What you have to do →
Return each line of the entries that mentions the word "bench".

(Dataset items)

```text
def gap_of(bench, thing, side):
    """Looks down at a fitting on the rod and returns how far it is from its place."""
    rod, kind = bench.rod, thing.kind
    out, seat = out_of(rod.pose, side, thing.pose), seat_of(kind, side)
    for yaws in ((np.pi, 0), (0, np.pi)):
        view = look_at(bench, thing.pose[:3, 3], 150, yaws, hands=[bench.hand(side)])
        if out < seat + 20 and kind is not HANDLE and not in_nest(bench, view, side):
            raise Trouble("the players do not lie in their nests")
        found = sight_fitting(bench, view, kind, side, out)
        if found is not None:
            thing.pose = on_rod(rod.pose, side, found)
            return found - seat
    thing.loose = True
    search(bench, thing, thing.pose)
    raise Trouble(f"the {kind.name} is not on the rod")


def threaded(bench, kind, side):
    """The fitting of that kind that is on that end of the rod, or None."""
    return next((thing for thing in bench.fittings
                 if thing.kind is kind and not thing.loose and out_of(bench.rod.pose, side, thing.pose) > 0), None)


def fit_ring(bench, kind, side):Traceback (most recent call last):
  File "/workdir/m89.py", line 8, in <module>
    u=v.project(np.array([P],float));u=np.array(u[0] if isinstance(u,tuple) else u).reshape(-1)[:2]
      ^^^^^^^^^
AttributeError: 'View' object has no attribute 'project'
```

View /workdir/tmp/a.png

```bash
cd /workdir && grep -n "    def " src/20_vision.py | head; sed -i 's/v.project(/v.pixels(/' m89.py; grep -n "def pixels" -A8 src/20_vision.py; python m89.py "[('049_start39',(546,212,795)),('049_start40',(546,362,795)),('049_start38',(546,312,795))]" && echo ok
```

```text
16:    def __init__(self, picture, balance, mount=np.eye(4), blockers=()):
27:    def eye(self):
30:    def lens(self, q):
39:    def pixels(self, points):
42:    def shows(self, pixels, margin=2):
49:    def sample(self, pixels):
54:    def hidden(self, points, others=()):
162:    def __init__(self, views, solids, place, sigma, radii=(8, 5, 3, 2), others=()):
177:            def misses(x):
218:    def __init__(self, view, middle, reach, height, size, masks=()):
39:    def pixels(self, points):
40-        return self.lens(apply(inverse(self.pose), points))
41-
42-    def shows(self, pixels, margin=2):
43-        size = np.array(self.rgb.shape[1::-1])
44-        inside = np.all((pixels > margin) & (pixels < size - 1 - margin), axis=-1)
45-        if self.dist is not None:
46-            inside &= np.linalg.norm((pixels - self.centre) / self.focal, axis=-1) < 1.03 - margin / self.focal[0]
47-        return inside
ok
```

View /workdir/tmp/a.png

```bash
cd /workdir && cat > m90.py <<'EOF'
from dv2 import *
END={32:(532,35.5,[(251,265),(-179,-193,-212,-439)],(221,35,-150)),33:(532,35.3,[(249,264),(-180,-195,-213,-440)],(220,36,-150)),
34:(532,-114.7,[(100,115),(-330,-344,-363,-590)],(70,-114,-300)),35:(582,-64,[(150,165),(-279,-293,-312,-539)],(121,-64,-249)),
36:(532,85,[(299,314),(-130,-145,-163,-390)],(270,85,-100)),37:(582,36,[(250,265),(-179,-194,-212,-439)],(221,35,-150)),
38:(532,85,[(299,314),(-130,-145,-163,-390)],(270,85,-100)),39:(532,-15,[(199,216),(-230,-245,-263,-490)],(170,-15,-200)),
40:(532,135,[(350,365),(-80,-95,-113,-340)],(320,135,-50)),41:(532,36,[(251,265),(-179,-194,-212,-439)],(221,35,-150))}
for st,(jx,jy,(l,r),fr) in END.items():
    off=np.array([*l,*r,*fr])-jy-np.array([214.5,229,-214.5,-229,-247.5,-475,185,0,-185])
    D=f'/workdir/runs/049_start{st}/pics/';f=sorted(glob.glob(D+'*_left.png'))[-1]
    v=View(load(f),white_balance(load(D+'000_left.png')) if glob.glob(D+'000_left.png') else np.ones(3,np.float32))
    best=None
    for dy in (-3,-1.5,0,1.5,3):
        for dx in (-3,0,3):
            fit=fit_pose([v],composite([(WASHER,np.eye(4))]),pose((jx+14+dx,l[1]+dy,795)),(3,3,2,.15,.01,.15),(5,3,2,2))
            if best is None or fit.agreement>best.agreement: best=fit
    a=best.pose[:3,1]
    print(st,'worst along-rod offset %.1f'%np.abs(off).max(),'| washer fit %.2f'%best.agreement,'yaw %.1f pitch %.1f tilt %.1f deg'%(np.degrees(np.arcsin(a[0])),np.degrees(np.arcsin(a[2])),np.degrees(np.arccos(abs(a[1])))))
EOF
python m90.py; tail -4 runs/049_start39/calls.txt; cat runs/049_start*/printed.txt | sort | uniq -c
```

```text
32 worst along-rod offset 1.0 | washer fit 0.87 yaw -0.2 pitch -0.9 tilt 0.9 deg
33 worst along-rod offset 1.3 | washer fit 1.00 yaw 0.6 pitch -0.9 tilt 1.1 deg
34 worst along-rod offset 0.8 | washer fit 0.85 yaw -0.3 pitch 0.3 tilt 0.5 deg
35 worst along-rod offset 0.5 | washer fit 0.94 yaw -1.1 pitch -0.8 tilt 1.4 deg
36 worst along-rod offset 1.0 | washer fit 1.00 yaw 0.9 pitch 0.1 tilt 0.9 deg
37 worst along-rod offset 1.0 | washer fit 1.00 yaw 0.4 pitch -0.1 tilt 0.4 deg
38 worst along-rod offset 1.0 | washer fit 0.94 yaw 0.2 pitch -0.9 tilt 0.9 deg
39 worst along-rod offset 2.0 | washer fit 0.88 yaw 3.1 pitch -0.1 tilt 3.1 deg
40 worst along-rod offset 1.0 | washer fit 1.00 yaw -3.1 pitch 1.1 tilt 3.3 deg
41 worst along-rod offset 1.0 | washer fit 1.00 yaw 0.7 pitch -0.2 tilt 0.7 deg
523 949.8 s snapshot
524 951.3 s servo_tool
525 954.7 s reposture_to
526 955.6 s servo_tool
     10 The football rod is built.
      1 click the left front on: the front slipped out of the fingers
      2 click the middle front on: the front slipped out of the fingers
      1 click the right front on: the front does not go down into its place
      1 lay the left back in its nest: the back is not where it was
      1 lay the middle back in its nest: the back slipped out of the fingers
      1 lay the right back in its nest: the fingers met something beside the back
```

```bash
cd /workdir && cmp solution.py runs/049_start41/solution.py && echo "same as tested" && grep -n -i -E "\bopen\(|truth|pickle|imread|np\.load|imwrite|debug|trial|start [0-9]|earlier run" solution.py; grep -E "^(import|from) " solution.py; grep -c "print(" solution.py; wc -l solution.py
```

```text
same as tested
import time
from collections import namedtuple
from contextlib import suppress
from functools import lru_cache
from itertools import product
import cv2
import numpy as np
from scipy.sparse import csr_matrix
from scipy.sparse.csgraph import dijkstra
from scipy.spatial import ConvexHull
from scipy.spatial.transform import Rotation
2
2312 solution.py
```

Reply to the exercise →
def gap_of(bench, thing, side):
    rod, kind = bench.rod, thing.kind
        view = look_at(bench, thing.pose[:3, 3], 150, yaws, hands=[bench.hand(side)])
        if out < seat + 20 and kind is not HANDLE and not in_nest(bench, view, side):
        found = sight_fitting(bench, view, kind, side, out)
    search(bench, thing, thing.pose)
def threaded(bench, kind, side):
    return next((thing for thing in bench.fittings
                 if thing.kind is kind and not thing.loose and out_of(bench.rod.pose, side, thing.pose) > 0), None)
def fit_ring(bench, kind, side):Traceback (most recent call last):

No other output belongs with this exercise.